Thus, plexinA1 (plexA1) and NP-1 were implicated in DC migration through endothelial layers and lymphatic entry 29, yet also in T-cell activation by murine or
human DC 30–32, though neither their co-segregation at the IS nor their ligands there clearly identified. In contrast, the plexA1/NP-1 complex relays repulsive signals when exposed to soluble SEMA3A thereby causing loss of thymocyte adhesion, impairing actin cytoskeletal reorganization and activation of essential components of TCR signalling, or controlling Fas-mediated apoptosis 33–37. Apparently, timely regulated IS recruitment and the respective interaction molecule essentially determine the ability of plexA1/NP-1 to promote or terminate T-cell activation. In line with this hypothesis, repulsive SEMA3A is produced only late in DC/T-cell co-cultures 34. The role of plexA1/NP-1 and their ligands in viral immunomodulation Selleck Doxorubicin has not yet been addressed. Based on the hypothesis that signalling to conjugating T cells might contribute to MV interference with IS stability and function, we addressed the role of plexA1/NP-1 and their ligand SEMA3A in this system. We found that levels of plexA1/NP-1 on MV-exposed T cells or MV-infected DC did not differ from those measured on controls. In T cells, however, contact to the viral gps abrogated translocation of both plexA1 and NP-1 towards stimulatory interfaces as required
for their ability to enhance IS efficiency.

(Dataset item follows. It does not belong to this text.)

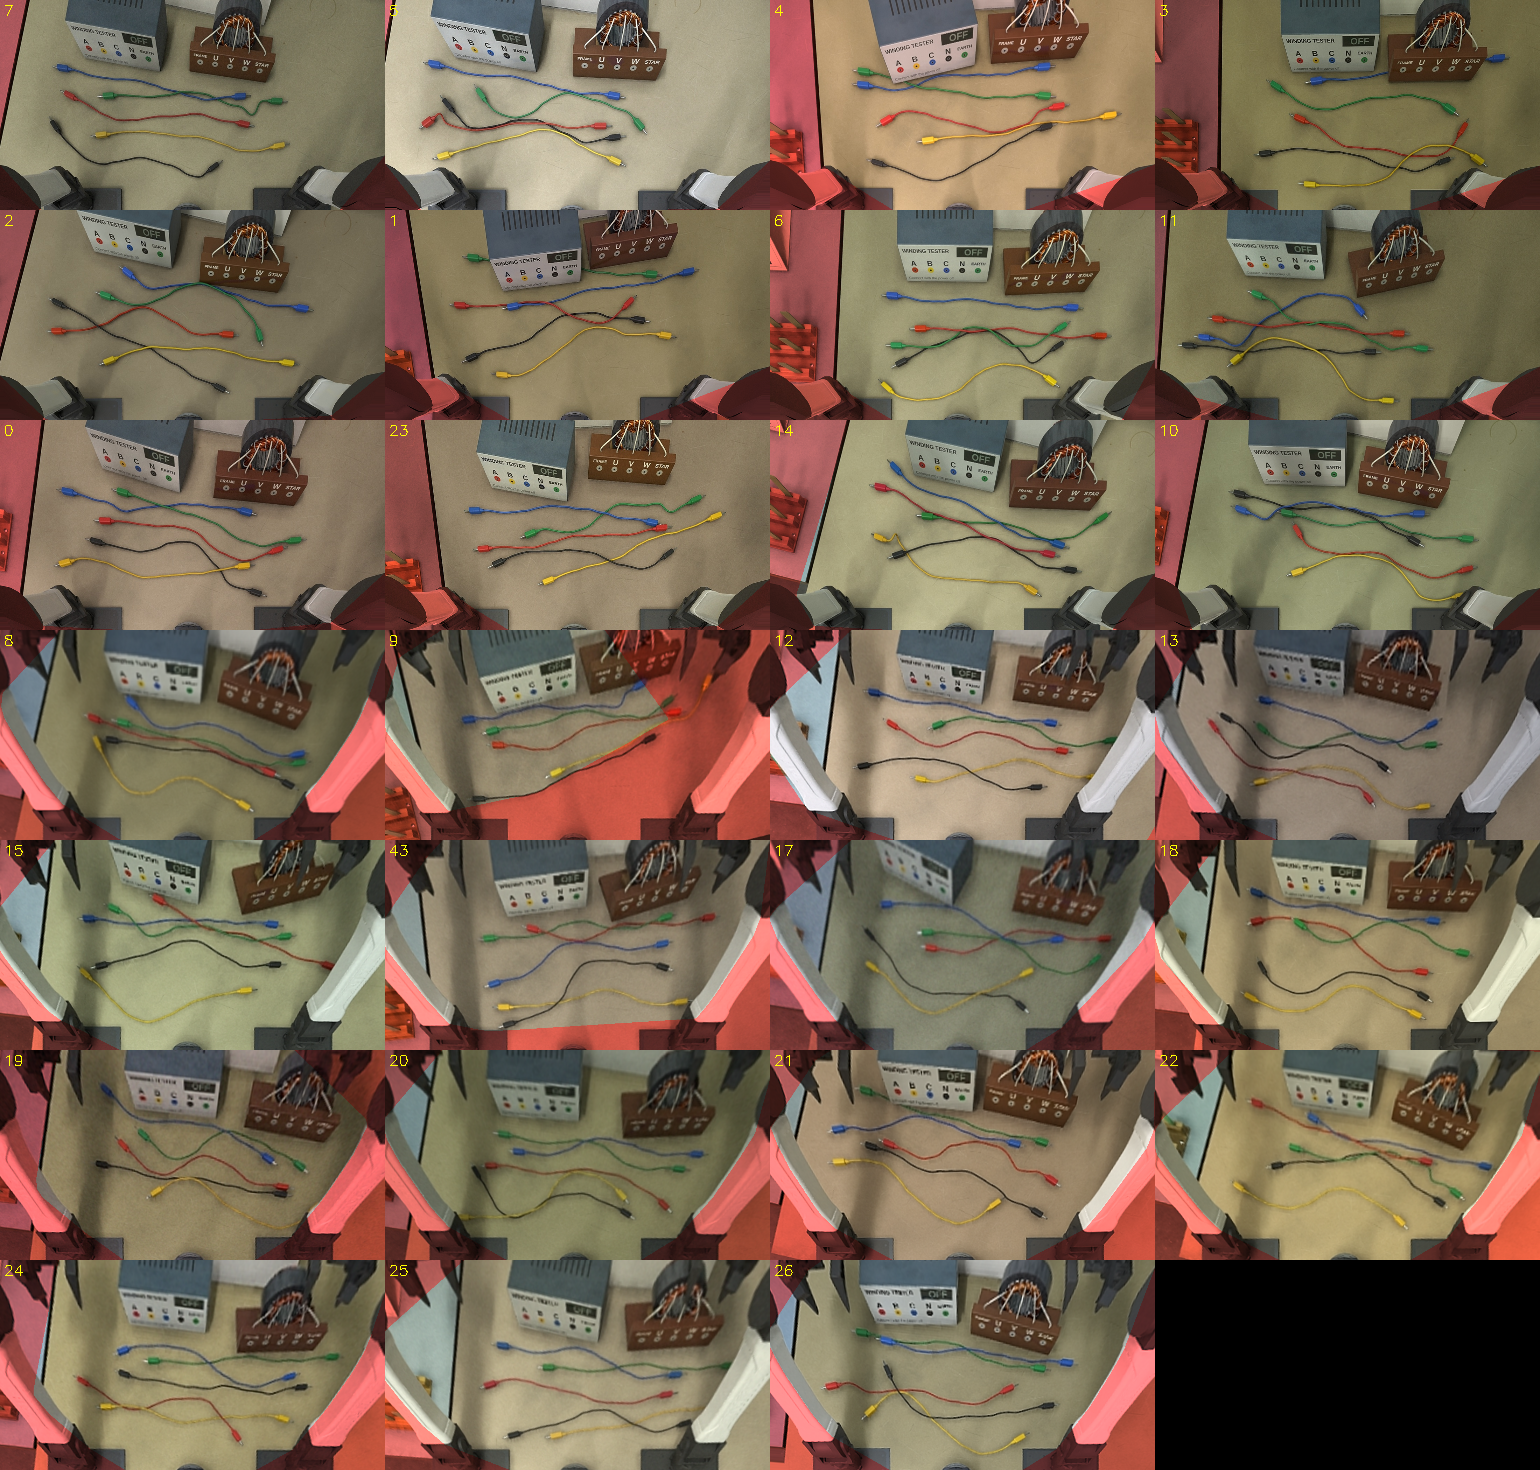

As a second STA-9090 ic50 level of IS interference, MV-DC released high Thalidomide levels of repulsive SEMA3A early after infection and this accounted for loss of filamentous actin and actin-based protrusions of T cells, altogether indicating that MV affects plexA1/NP-1 signalling in the IS. PlexA1/NP-1 supports IS stability and function, both of which are impaired if these involve MV-infected DC (MV-DC), or T cells pre-exposed to the MV gp complex. To analyze the role of plexA1/NP-1 in destabilization of the MV-DC/T-cell IS, we first
analyzed whether MV affected surface expression of these molecules within the experimental conditions used throughout our study. These involved MV-infected DC (to evaluate effects of direct infection as occurring in vivo 6) and T cells exposed to UV-inactivated MV to mimic T-cell surface contact-dependent signalling elicited by the viral gp complex (displayed by MV-infected DC) in the presence of fusion inhibitory peptide (to avoid MV uptake). In line with the published data, both plexA1 and NP-1 were expressed to very low levels on freshly isolated human primary T cells, and this was not altered upon UV-MV exposure (or mock exposure; both applied for 2 h) (Fig. 1A). In permeabilized T cells, especially plexA1 was efficiently detected indicating it mainly resides in intracellular compartments (not shown here, and Fig. 2C).